Is demurrage a penalty?
Demurrage is not technically a penalty but rather a charge imposed by shipping lines for the extended use of their containers beyond the allotted free time. It serves as compensation for the additional time the container occupies space at the port and aims to encourage timely cargo clearance. While it may feel like a penalty due to the added costs, demurrage is primarily designed to ensure efficient cargo movement and prevent port congestion.

Who has to pay demurrage charges?
The consignee or cargo owner typically has to pay demurrage charges. These charges arise when the container remains at the port beyond the allowed free time. In some cases, the responsibility may fall on the shipper or a third-party logistics provider if specified in the contract. Clear agreements and efficient logistics management are crucial to prevent disputes and ensure timely clearance, thereby avoiding demurrage charges.

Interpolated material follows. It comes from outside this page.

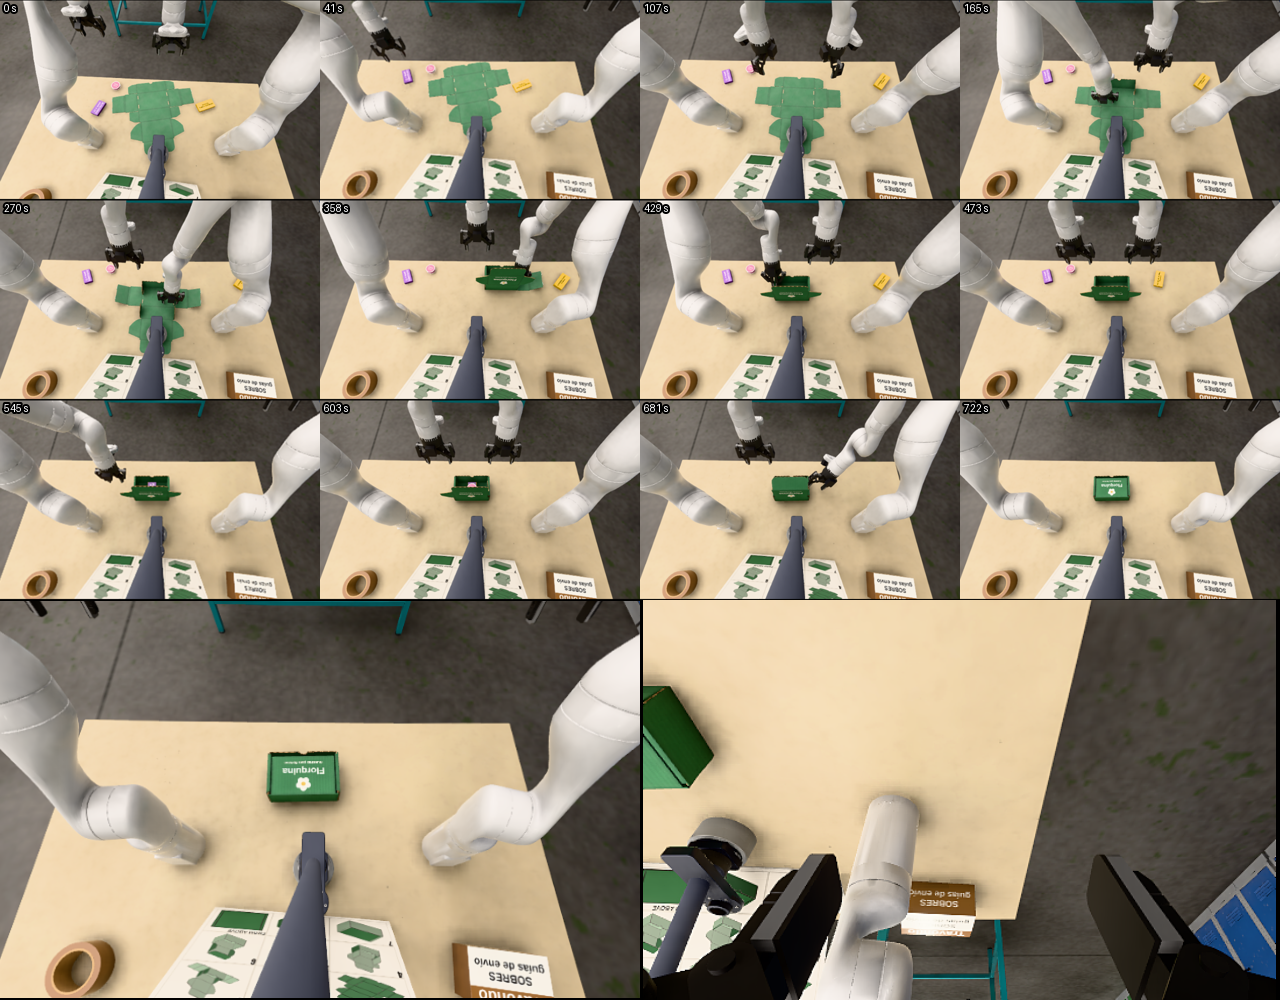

What is the difference between demurrage and detention fees?
Demurrage and detention fees both relate to delays but differ in application. Demurrage fees apply when cargo stays at the port beyond the free time, covering container usage and port space. In contrast, detention fees arise when the consignee holds onto the shipping container beyond the allowed time outside the port, preventing its return for reuse. Essentially, demurrage pertains to delays within the port, while detention refers to delays outside the port premises. Both aim to ensure efficient container utilisation.

What are demurrage charges?
Demurrage charges are fees imposed on cargo owners when their containers remain at the port beyond the allotted free time. These charges compensate the shipping line for the extended use of their containers and incentivise timely cargo clearance. Demurrage charges accumulate daily, varying based on factors such as container type and port regulations. Efficient logistics planning and prompt customs clearance are essential to avoid these charges and minimise additional operational costs.